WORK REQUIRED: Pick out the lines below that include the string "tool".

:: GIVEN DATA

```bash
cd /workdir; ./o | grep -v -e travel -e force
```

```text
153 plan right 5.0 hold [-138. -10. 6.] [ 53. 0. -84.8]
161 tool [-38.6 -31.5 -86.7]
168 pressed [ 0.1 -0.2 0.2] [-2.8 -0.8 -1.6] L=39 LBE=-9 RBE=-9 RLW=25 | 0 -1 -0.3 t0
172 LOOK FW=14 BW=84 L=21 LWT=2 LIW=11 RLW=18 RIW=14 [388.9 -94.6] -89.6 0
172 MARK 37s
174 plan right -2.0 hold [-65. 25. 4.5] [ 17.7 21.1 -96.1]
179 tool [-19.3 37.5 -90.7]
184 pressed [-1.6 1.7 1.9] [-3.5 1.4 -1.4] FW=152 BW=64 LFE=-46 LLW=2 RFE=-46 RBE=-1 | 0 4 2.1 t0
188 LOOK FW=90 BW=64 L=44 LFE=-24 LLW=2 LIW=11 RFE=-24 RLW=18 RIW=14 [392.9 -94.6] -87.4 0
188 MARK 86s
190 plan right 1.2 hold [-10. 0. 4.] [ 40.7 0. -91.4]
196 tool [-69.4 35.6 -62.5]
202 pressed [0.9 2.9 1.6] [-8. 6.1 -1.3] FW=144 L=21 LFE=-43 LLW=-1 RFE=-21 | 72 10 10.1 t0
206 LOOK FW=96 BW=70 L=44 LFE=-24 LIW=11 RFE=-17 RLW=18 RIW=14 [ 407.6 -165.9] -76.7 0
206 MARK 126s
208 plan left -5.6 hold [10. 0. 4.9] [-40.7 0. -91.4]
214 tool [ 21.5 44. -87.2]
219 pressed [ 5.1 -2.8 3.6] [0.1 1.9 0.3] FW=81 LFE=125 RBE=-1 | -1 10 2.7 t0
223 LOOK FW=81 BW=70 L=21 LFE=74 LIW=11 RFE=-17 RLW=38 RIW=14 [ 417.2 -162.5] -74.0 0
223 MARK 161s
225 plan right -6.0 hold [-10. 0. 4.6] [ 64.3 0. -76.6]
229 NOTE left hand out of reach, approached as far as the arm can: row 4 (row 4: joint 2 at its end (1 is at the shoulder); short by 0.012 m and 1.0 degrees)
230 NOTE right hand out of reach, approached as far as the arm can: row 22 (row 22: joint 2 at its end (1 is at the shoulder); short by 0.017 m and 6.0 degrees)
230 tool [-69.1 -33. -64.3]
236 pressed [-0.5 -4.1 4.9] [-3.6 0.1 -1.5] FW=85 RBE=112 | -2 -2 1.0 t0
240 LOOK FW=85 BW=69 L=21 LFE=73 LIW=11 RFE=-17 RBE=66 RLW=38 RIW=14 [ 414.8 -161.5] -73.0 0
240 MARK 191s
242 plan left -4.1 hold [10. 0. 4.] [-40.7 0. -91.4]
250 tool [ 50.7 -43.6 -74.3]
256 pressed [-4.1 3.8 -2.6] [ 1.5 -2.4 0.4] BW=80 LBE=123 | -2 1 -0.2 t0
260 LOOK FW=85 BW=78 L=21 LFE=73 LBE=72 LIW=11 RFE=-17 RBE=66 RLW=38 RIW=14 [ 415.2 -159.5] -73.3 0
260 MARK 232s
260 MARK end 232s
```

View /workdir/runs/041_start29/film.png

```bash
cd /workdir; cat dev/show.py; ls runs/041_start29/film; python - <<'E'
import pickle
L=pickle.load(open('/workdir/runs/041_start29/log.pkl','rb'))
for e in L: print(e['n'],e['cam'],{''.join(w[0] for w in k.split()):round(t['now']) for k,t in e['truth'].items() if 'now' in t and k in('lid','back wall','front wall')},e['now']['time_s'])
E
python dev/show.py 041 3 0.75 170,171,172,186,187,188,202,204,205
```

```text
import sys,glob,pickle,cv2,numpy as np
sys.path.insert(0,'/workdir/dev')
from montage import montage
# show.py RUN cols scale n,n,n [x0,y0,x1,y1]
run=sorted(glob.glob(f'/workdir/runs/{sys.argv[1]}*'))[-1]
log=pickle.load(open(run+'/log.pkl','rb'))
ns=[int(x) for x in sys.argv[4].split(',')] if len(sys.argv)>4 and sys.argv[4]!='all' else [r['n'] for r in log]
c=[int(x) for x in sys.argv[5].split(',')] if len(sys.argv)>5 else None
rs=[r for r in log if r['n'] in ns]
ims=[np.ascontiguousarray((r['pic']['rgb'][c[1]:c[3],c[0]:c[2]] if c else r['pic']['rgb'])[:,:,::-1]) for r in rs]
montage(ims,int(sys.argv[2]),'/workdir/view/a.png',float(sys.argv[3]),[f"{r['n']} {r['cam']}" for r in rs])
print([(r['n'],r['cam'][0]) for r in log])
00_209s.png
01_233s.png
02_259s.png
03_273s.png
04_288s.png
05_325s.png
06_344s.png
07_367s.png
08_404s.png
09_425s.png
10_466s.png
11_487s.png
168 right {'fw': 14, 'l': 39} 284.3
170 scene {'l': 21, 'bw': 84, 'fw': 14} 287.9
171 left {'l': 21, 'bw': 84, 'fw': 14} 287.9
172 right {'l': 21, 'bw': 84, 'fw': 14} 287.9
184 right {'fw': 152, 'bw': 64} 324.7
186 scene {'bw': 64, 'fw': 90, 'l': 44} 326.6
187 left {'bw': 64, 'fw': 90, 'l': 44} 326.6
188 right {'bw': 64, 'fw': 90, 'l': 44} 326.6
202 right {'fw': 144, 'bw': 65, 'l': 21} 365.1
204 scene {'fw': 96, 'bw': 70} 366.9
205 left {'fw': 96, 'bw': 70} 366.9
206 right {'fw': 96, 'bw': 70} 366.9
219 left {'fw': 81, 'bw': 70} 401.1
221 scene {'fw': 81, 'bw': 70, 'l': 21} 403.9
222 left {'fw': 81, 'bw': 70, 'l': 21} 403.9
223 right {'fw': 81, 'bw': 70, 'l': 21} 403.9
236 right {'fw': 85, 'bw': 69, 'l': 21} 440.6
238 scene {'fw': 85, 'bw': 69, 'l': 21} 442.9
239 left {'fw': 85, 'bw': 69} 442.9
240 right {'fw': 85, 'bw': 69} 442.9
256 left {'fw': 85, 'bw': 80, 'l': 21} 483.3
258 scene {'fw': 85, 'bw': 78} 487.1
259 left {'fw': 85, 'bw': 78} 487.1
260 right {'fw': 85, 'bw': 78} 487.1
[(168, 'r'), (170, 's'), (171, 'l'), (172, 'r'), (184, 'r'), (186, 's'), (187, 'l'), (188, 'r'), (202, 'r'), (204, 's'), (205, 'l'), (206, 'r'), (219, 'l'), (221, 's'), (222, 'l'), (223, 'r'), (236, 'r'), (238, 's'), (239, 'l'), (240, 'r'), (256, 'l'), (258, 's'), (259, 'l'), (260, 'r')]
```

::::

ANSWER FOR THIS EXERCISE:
161 tool [-38.6 -31.5 -86.7]
179 tool [-19.3 37.5 -90.7]
196 tool [-69.4 35.6 -62.5]
214 tool [ 21.5 44. -87.2]
230 tool [-69.1 -33. -64.3]
250 tool [ 50.7 -43.6 -74.3]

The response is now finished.